Ahmad Komarulzaman as a deputy Director of SDGs Center Unpad presented a paper at WIDER Development Conference: Covid-19 and development – Effects and new realities for the Global South held on 6-8 September 2021. This panel discussed the impacts of the pandemic in South East Asia with 3 research papers covering Indonesia, Vietnam, and the Philippines.

The paper was presented entitled Covid-19 and the prospect of SDG-1 in ASEAN 5 countries: the extent disruption researched by Arief Anshory Yusuf, Ahmad Komarulzaman, Zuzy Anna from Padjadjaran University, and Venkatachalam Anbumozhi from Economic Research for ASEAN and East Asia (ERIA).

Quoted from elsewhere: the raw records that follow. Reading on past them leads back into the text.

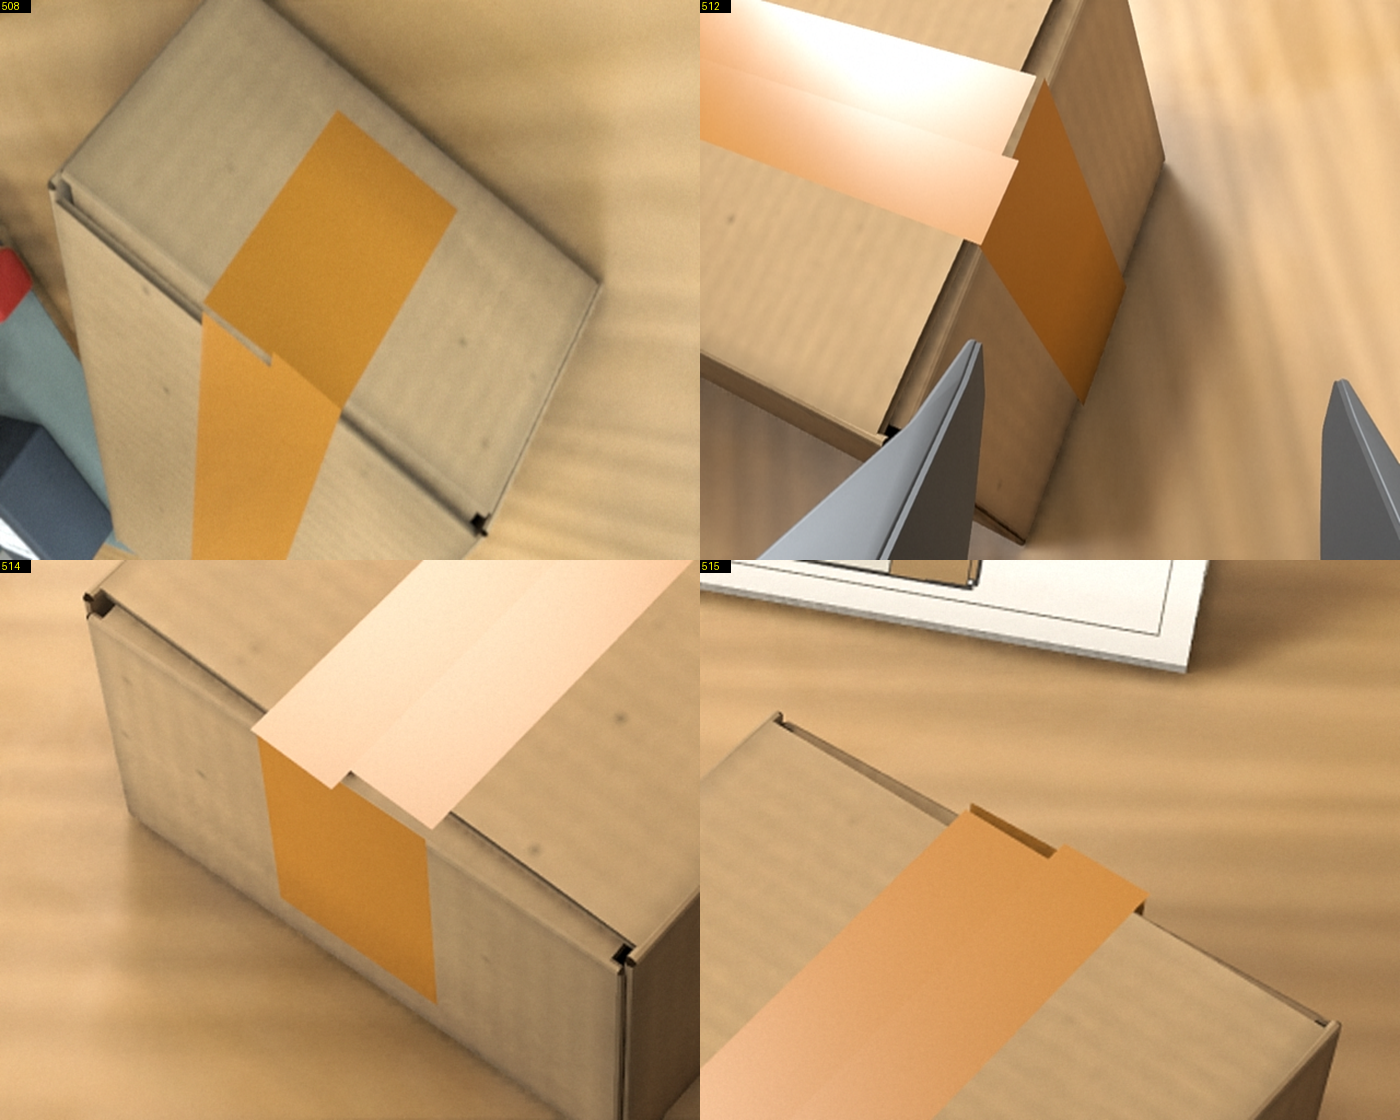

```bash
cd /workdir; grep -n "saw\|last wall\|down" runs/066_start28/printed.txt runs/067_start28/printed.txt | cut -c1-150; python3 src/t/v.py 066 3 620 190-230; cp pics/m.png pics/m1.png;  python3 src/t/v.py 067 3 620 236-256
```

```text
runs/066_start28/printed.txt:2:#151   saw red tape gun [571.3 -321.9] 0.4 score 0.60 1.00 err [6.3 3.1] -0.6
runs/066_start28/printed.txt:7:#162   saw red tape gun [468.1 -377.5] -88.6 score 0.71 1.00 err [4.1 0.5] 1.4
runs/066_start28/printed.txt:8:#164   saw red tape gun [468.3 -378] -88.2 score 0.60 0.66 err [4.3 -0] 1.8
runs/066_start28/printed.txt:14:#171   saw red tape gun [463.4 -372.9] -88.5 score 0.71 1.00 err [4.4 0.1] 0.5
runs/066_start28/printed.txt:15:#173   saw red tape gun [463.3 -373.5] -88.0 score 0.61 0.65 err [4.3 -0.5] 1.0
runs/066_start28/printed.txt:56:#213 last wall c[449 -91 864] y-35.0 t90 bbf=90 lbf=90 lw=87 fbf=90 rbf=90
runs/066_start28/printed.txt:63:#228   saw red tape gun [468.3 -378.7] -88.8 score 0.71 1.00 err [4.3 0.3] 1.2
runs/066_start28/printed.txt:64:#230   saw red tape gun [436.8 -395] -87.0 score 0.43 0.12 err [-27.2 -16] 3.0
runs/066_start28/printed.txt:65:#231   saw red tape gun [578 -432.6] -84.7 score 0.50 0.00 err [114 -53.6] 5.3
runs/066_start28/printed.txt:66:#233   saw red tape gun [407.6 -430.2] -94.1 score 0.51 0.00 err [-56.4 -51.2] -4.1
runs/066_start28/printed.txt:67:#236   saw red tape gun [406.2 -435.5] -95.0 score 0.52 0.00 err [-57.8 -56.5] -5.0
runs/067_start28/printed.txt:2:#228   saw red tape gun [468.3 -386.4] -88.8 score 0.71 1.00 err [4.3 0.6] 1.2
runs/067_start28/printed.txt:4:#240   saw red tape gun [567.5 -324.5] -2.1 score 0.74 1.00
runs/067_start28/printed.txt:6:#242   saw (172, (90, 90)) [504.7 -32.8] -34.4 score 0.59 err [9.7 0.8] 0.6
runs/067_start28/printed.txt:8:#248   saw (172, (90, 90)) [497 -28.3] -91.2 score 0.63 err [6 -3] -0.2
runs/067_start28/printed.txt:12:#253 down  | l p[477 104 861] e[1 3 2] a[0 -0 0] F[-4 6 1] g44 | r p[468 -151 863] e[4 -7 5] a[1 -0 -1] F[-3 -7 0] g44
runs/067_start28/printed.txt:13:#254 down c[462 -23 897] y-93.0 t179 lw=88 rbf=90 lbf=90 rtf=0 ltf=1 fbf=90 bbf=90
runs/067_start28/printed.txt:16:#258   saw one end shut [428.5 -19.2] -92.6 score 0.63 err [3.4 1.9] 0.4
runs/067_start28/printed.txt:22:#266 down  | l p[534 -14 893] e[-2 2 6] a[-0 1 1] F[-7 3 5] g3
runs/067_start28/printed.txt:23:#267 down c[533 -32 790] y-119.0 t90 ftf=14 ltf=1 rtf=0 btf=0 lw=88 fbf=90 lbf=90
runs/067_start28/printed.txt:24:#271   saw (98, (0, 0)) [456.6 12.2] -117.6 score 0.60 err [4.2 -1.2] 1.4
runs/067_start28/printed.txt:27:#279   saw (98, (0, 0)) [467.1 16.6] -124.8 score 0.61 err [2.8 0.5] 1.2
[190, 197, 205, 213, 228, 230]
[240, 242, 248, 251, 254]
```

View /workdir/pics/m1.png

Ahmad Komarulzaman said that in this global context, currently we are committed to SDG in 2030, many said that SDGs is an ambitious, expensive, impossible transformation from MDGs. If we see our situation right now, the achievement of SDG becomes more challenging because of Covid-19. In addition to the health crisis, covid also created the socio-economy crisis, coronavirus has disrupted various national, regional, and global development plans, so this plan needs to be adjusted or reviewed.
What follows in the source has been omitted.